Re: Ferric ammonium oxalate tests

Post by Joe Farina » Wed Jul 17, 2019 1:16 pm

It's hard to compare my experience to yours, because of your elevated humidity and temps.

So far, I haven't seen milkyness due to collagen. One thing I didn't mention about my milkyness problems involved the alcohol. In some cases, ethyl alcohol produced less milkyness (or what I call "branching" or crystallization) compared to IPA. Sometimes, I've found mixtures of EA/IPA to have better overall performance, compared to either EA or IPA alone.

I've used mold-coating with Rain-x, and in the long run, I settled on Mayer bar coating. With my current gelatin concentration, a #48 bar produces about a 25 micron dry layer. The Mayer bar is used under a homemade laminar flow box. If you don't need to exclude every last speck of dust, it may be possible to just push air through an open box (with some form of filter at the back end of the 4-sided box). I use a window fan mounted on the back of the filter to push air through the filter and rest of the open-end box, where I do the coating with the Mayer bar. If more dust exclusion is needed, some type of "screen" can be added to the air coming off the filter, to make a laminar flow of air. (I use a huge number of drinking straws.) A Mayer bar could probably be made from winding wire (stainless steel) around a rod of some kind, and I've heard that a very large spring can also be used (a large tightly-coiled spring). My Mayer bars were bought from RD Specialties.

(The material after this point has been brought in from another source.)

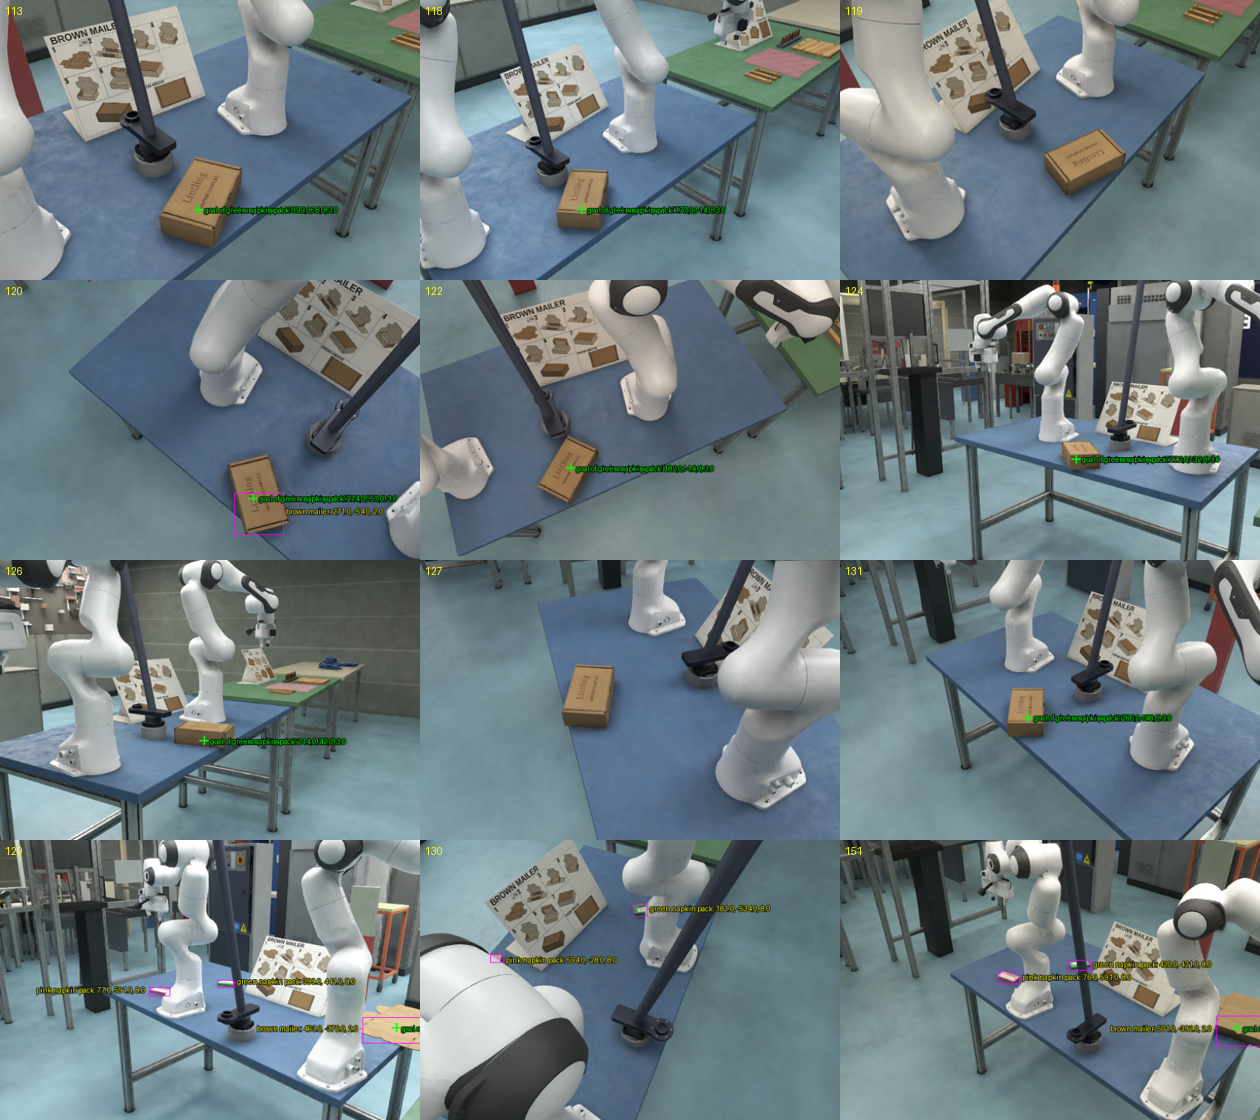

Regarding drying after coating (I noted your drying difficulties), I believe it's fairly standard practice to keep the gelatin surface under a gentle air flow (a fan) for a while after coating, overnight is good (around 60% ambient humidity is all I have experience with, though). I use one of my laminar-flow boxes for this purpose also. (I'm not sure if your "drying" problems occurred during molding, or after the cover plate was removed.) For me, Mayer bar coating is faster, and it's easier to make more plates (large plates can also be coated and later cut into smaller ones with a glass-cutter).